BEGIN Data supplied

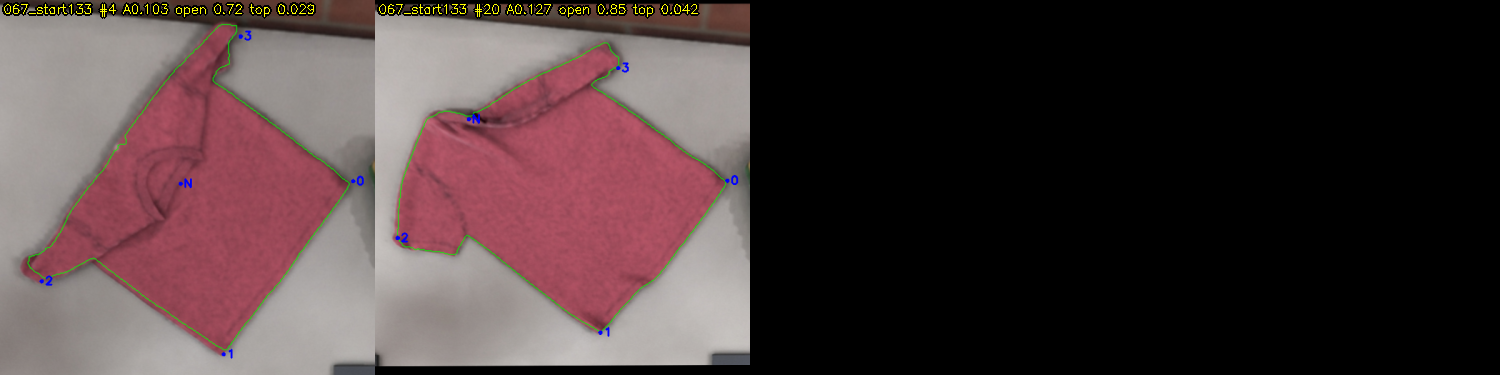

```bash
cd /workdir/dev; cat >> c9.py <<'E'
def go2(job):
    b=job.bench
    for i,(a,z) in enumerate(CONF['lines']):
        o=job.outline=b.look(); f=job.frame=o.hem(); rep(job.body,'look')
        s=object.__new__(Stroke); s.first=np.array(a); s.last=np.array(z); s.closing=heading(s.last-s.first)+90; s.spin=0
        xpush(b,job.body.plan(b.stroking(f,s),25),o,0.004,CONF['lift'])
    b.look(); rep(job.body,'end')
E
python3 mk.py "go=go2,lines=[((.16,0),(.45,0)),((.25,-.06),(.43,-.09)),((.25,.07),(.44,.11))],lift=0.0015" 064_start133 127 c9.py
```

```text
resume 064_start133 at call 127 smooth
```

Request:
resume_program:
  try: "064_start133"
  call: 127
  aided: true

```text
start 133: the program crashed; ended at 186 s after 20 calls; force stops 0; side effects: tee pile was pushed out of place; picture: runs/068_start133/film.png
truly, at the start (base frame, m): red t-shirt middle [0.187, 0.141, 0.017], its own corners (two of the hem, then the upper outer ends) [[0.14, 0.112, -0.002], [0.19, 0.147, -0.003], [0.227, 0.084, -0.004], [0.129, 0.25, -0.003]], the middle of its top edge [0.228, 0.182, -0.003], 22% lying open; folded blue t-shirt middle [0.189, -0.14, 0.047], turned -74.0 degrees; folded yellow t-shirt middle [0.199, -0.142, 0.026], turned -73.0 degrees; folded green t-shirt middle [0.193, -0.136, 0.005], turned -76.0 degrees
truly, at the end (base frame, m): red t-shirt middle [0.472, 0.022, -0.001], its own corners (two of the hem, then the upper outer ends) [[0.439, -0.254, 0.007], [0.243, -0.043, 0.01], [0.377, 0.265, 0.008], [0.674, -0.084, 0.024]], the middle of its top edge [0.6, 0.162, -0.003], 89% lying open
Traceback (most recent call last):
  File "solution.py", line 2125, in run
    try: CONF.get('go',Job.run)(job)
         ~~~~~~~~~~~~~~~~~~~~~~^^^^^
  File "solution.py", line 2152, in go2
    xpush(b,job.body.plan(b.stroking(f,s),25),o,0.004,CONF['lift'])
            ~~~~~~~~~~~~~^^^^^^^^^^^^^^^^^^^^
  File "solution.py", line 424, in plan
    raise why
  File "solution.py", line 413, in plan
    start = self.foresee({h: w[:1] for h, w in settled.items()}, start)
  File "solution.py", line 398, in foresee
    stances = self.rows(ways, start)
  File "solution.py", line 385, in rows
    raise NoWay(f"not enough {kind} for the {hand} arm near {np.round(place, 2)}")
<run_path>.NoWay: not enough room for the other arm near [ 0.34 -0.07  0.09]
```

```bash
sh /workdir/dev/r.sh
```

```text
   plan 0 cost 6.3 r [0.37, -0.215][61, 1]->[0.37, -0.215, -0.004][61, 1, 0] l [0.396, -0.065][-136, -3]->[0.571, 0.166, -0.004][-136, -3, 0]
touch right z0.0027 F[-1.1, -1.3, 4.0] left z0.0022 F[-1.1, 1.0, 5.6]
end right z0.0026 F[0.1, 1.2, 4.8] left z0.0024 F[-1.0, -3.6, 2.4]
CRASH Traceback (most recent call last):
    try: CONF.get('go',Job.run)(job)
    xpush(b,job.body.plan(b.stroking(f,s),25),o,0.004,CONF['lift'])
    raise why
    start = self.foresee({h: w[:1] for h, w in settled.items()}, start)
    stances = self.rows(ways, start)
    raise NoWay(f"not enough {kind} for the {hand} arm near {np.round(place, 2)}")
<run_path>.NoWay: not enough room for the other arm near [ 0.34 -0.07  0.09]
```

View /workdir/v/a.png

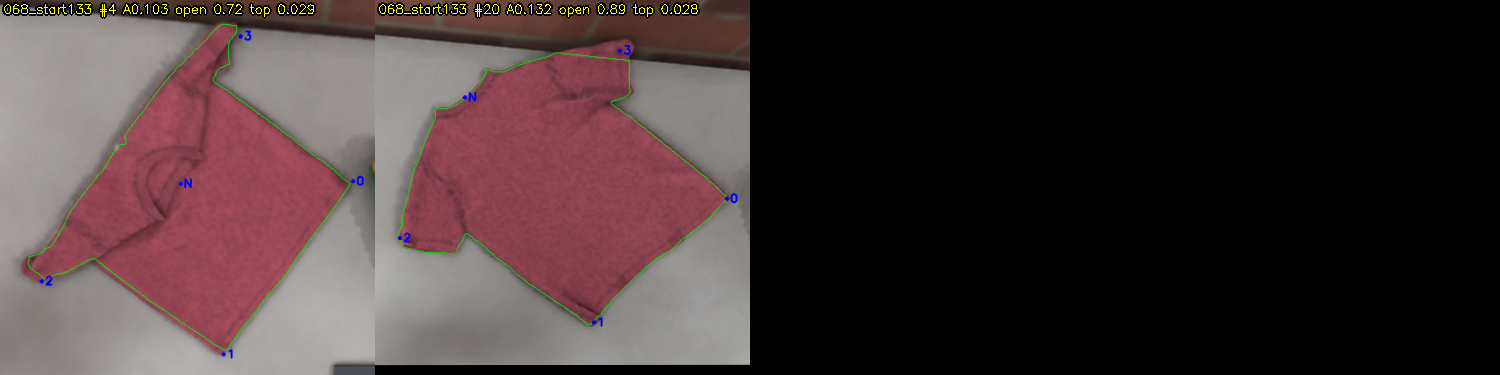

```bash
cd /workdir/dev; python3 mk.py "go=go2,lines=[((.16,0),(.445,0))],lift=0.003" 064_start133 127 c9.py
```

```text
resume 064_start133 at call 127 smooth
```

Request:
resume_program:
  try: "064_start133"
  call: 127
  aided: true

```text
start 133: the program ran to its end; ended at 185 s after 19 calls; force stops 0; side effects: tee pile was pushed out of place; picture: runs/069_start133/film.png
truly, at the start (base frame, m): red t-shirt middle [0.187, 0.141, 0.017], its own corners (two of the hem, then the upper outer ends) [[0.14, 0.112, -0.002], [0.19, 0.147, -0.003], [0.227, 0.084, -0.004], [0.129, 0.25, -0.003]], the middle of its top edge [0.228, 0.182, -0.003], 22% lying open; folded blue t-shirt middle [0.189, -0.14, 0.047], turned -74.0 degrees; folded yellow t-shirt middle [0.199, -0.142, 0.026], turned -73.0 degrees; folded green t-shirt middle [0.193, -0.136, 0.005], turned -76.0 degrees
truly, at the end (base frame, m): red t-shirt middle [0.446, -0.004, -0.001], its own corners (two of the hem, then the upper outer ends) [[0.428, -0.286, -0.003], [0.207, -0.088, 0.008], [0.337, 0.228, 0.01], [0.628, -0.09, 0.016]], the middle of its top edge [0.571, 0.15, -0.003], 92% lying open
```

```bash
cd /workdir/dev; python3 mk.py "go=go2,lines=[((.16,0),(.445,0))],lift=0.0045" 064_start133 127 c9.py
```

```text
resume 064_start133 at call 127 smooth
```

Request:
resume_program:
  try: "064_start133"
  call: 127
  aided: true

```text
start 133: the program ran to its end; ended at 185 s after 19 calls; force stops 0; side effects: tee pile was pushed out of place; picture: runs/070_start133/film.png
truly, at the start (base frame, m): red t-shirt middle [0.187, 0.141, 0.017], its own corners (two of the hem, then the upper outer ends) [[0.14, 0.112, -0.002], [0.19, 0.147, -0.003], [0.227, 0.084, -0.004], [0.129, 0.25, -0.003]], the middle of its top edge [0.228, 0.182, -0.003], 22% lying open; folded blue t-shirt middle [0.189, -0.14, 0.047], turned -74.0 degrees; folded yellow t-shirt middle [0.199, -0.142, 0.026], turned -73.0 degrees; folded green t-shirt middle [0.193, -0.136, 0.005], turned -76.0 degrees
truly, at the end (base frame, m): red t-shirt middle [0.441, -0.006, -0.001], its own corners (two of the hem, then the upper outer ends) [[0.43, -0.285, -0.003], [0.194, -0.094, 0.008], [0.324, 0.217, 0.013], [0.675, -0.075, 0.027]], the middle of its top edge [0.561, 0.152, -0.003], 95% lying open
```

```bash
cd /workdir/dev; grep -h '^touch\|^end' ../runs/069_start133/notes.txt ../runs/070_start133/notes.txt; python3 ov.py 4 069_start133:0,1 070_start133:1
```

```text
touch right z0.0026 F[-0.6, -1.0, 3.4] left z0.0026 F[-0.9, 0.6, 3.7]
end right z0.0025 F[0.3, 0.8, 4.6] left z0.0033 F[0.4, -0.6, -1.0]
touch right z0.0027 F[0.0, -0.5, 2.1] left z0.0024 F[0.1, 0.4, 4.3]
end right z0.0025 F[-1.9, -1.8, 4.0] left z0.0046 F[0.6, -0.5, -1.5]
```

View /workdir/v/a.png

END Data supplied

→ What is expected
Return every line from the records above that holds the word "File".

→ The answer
  File "solution.py", line 2125, in run
  File "solution.py", line 2152, in go2
  File "solution.py", line 424, in plan
  File "solution.py", line 413, in plan
  File "solution.py", line 398, in foresee
  File "solution.py", line 385, in rows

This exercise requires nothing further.